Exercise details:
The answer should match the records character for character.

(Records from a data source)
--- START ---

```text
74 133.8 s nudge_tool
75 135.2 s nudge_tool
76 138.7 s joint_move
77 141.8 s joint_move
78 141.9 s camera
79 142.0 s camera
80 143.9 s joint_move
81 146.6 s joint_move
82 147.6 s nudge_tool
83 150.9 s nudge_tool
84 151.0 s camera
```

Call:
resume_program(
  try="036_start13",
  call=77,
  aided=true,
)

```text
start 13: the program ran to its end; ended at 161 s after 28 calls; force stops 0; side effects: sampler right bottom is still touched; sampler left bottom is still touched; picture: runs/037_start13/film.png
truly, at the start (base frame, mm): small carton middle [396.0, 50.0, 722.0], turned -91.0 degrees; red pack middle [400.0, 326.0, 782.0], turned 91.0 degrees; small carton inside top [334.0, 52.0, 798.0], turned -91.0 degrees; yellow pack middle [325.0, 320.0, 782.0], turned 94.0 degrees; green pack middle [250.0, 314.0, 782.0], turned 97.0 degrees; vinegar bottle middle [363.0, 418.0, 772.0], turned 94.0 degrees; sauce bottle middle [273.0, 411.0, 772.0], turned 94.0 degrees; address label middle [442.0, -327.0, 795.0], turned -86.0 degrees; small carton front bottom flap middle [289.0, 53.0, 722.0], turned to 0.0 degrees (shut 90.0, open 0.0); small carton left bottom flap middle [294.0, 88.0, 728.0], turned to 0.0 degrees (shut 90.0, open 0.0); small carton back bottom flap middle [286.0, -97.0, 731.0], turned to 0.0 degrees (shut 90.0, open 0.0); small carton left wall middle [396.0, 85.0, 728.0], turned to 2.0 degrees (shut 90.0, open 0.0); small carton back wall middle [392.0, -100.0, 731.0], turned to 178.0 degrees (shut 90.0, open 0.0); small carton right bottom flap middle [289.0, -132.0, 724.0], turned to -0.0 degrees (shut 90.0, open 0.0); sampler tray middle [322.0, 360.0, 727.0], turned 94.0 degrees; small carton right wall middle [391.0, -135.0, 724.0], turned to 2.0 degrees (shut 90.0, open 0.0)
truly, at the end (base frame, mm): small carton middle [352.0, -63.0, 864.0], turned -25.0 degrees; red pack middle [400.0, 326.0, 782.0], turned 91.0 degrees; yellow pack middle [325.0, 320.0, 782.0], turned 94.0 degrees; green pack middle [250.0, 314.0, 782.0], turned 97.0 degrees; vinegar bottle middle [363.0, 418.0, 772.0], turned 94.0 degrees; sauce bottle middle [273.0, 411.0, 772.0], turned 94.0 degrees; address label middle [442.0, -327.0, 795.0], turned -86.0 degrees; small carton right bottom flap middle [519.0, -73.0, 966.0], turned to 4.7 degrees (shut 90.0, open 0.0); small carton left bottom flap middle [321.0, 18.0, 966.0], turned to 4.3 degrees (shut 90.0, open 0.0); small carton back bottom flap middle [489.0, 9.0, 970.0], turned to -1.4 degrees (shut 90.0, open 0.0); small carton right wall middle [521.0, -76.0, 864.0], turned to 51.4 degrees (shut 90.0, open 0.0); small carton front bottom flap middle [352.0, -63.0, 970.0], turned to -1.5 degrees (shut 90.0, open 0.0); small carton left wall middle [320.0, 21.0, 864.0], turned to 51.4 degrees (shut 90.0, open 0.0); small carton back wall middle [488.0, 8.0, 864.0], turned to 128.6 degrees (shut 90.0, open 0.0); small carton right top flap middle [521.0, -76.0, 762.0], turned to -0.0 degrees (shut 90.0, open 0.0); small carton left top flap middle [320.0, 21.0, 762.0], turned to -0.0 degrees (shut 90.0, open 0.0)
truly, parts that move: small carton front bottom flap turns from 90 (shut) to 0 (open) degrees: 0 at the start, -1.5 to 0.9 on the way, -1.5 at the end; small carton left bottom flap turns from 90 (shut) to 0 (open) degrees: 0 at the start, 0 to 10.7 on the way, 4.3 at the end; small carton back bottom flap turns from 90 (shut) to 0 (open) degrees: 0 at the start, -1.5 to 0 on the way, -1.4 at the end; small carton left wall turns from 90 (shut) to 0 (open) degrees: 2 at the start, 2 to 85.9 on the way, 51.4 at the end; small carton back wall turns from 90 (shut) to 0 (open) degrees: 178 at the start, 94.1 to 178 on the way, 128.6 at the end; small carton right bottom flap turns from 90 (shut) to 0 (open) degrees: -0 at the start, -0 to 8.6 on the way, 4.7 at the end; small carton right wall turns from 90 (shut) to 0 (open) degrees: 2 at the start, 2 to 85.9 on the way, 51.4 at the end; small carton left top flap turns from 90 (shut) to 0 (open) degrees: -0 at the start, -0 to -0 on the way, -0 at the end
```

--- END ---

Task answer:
```text
74 133.8 s nudge_tool
75 135.2 s nudge_tool
76 138.7 s joint_move
77 141.8 s joint_move
78 141.9 s camera
79 142.0 s camera
80 143.9 s joint_move
81 146.6 s joint_move
82 147.6 s nudge_tool
83 150.9 s nudge_tool
84 151.0 s camera
```

Call:
resume_program(
  try="036_start13",
  call=77,
  aided=true,
)

```text
start 13: the program ran to its end; ended at 161 s after 28 calls; force stops 0; side effects: sampler right bottom is still touched; sampler left bottom is still touched; picture: runs/037_start13/film.png
truly, at the start (base frame, mm): small carton middle [396.0, 50.0, 722.0], turned -91.0 degrees; red pack middle [400.0, 326.0, 782.0], turned 91.0 degrees; small carton inside top [334.0, 52.0, 798.0], turned -91.0 degrees; yellow pack middle [325.0, 320.0, 782.0], turned 94.0 degrees; green pack middle [250.0, 314.0, 782.0], turned 97.0 degrees; vinegar bottle middle [363.0, 418.0, 772.0], turned 94.0 degrees; sauce bottle middle [273.0, 411.0, 772.0], turned 94.0 degrees; address label middle [442.0, -327.0, 795.0], turned -86.0 degrees; small carton front bottom flap middle [289.0, 53.0, 722.0], turned to 0.0 degrees (shut 90.0, open 0.0); small carton left bottom flap middle [294.0, 88.0, 728.0], turned to 0.0 degrees (shut 90.0, open 0.0); small carton back bottom flap middle [286.0, -97.0, 731.0], turned to 0.0 degrees (shut 90.0, open 0.0); small carton left wall middle [396.0, 85.0, 728.0], turned to 2.0 degrees (shut 90.0, open 0.0); small carton back wall middle [392.0, -100.0, 731.0], turned to 178.0 degrees (shut 90.0, open 0.0); small carton right bottom flap middle [289.0, -132.0, 724.0], turned to -0.0 degrees (shut 90.0, open 0.0); sampler tray middle [322.0, 360.0, 727.0], turned 94.0 degrees; small carton right wall middle [391.0, -135.0, 724.0], turned to 2.0 degrees (shut 90.0, open 0.0)
truly, at the end (base frame, mm): small carton middle [352.0, -63.0, 864.0], turned -25.0 degrees; red pack middle [400.0, 326.0, 782.0], turned 91.0 degrees; yellow pack middle [325.0, 320.0, 782.0], turned 94.0 degrees; green pack middle [250.0, 314.0, 782.0], turned 97.0 degrees; vinegar bottle middle [363.0, 418.0, 772.0], turned 94.0 degrees; sauce bottle middle [273.0, 411.0, 772.0], turned 94.0 degrees; address label middle [442.0, -327.0, 795.0], turned -86.0 degrees; small carton right bottom flap middle [519.0, -73.0, 966.0], turned to 4.7 degrees (shut 90.0, open 0.0); small carton left bottom flap middle [321.0, 18.0, 966.0], turned to 4.3 degrees (shut 90.0, open 0.0); small carton back bottom flap middle [489.0, 9.0, 970.0], turned to -1.4 degrees (shut 90.0, open 0.0); small carton right wall middle [521.0, -76.0, 864.0], turned to 51.4 degrees (shut 90.0, open 0.0); small carton front bottom flap middle [352.0, -63.0, 970.0], turned to -1.5 degrees (shut 90.0, open 0.0); small carton left wall middle [320.0, 21.0, 864.0], turned to 51.4 degrees (shut 90.0, open 0.0); small carton back wall middle [488.0, 8.0, 864.0], turned to 128.6 degrees (shut 90.0, open 0.0); small carton right top flap middle [521.0, -76.0, 762.0], turned to -0.0 degrees (shut 90.0, open 0.0); small carton left top flap middle [320.0, 21.0, 762.0], turned to -0.0 degrees (shut 90.0, open 0.0)
truly, parts that move: small carton front bottom flap turns from 90 (shut) to 0 (open) degrees: 0 at the start, -1.5 to 0.9 on the way, -1.5 at the end; small carton left bottom flap turns from 90 (shut) to 0 (open) degrees: 0 at the start, 0 to 10.7 on the way, 4.3 at the end; small carton back bottom flap turns from 90 (shut) to 0 (open) degrees: 0 at the start, -1.5 to 0 on the way, -1.4 at the end; small carton left wall turns from 90 (shut) to 0 (open) degrees: 2 at the start, 2 to 85.9 on the way, 51.4 at the end; small carton back wall turns from 90 (shut) to 0 (open) degrees: 178 at the start, 94.1 to 178 on the way, 128.6 at the end; small carton right bottom flap turns from 90 (shut) to 0 (open) degrees: -0 at the start, -0 to 8.6 on the way, 4.7 at the end; small carton right wall turns from 90 (shut) to 0 (open) degrees: 2 at the start, 2 to 85.9 on the way, 51.4 at the end; small carton left top flap turns from 90 (shut) to 0 (open) degrees: -0 at the start, -0 to -0 on the way, -0 at the end
```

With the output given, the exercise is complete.